Nell’ottica di trovare questa soluzione di pace, è pensabile un intervento, una dichiarazione, da parte di qualche esponente della Santa Sede, considerato anche l’accordo firmato di recente?

Credo che, nei termini di un intervento diplomatico, sia molto difficile. Non credo che oggi la Cina accetti da nessuno un intervento ufficiale su quella che considera una faccenda interna, visto che Hong Kong è un pezzo della Cina. Ma non c’è dubbio che il dialogo che si è sviluppato con la Santa Sede sia un dialogo che va nella direzione giusta, che è una direzione che rassicura il governo cinese e che fa comprendere come la diversità di posizione non significa necessariamente ostilità. Quindi, in qualche modo, la voce della Santa Sede è una voce che contribuisce molto ad attenuare la tensione internazionale, compresa quella tra Stati Uniti e Cina. E credo che il ruolo della Santa Sede sarà sicuramente positivo in questi giorni, e nei prossimi mesi, ma non mi aspetterei dei gesti formali e soprattutto ufficiali, che rischierebbero di spingere la Cina a un irrigidimento per salvare la faccia, la propria sovranità e indipendenza.

Nonostante le proteste Carrie Lam, la governatrice approvata dal Partito comunista di Pechino, ha assicurato che la legge sarà promulgata, visto che i deputati filocinesi sembrerebbero in maggioranza. Anche se per ora ne è stato sospeso l’esame. Cosa si prevede che succederà? E, infine, c’è il rischio di un’escalation delle proteste?

Il rischio di escalation purtroppo c’è. Quindi è tanto più importante che si agisca per scongiurarla, non per alimentarla. Detto questo, è molto difficile che Pechino faccia marcia indietro, che cioè la legge non venga approvata.
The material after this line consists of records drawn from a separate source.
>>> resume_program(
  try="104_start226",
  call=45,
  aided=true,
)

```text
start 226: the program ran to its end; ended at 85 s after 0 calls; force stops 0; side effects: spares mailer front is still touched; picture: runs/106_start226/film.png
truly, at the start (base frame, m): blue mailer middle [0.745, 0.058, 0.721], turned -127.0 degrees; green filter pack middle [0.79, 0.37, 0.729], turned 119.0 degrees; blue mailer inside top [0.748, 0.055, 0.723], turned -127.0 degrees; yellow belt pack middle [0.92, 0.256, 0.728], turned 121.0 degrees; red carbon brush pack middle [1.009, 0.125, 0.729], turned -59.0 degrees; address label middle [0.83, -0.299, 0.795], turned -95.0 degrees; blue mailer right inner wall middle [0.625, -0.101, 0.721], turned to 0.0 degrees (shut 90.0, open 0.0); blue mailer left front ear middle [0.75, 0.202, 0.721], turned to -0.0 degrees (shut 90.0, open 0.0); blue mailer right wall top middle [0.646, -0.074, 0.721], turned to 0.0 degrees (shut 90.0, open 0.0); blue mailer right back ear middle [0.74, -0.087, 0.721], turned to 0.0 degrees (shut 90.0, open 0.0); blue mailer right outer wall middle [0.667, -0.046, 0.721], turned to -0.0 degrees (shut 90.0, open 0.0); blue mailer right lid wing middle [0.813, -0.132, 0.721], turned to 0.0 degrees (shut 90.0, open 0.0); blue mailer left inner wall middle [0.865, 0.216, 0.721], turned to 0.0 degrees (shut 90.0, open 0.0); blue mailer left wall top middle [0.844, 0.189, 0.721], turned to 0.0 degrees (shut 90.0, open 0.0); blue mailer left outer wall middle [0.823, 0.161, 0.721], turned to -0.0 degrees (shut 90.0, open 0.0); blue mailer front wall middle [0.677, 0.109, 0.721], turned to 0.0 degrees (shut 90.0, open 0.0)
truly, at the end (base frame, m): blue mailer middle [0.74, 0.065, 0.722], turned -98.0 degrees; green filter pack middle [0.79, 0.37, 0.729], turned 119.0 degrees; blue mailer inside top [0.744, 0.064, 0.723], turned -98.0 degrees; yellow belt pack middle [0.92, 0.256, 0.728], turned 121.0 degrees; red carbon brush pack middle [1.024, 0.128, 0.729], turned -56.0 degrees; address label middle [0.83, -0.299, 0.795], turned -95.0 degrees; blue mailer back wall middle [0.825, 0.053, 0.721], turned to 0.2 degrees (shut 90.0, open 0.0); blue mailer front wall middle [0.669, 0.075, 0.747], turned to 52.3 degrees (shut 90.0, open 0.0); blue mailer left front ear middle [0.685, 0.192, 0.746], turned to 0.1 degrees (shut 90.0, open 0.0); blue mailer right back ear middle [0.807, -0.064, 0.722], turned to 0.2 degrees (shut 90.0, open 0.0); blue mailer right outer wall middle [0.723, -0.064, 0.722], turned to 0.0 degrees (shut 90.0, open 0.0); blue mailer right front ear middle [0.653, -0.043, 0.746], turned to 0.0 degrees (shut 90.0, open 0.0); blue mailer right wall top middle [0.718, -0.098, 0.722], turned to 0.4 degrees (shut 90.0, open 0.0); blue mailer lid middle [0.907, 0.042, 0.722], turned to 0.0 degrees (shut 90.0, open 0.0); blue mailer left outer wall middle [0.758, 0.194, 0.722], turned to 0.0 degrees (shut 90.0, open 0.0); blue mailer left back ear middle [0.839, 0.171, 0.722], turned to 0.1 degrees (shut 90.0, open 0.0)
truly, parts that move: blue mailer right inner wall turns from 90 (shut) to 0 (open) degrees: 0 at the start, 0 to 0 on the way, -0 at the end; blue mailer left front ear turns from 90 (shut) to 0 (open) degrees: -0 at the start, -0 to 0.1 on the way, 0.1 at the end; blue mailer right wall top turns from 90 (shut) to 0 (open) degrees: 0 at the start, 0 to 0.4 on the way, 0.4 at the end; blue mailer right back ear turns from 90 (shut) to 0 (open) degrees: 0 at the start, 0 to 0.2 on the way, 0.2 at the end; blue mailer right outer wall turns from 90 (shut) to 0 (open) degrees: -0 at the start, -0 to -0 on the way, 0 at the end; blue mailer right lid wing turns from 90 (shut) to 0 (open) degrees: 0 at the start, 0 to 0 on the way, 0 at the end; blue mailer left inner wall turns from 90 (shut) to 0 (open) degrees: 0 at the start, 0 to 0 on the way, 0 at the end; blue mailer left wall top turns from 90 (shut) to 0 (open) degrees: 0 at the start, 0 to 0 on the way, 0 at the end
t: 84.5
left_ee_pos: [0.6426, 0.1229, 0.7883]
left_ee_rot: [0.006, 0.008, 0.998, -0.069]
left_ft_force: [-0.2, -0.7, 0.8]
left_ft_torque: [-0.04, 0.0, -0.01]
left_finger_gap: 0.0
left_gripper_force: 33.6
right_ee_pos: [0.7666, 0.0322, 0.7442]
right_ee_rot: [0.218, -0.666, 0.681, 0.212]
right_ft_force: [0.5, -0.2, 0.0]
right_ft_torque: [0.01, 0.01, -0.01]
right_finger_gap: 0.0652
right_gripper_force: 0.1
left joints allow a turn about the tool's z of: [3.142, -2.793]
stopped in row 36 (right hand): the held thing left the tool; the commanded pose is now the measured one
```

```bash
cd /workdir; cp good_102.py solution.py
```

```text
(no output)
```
Certo, sarebbe saggio da parte delle autorità di Pechino approvare questa legge ma magari, prima, modificarla, oppure non applicarla. Insomma ci sono tanti modi per tenere il punto ma poi sostanzialmente accogliere la sostanza di queste richieste, che, ripeto, sono praticamente della quasi totalità della popolazione di Hong Kong. Anche se il governo di Hong Kong è allineato sulle posizioni di Pechino, spero in un atto di saggezza dei governanti cinesi.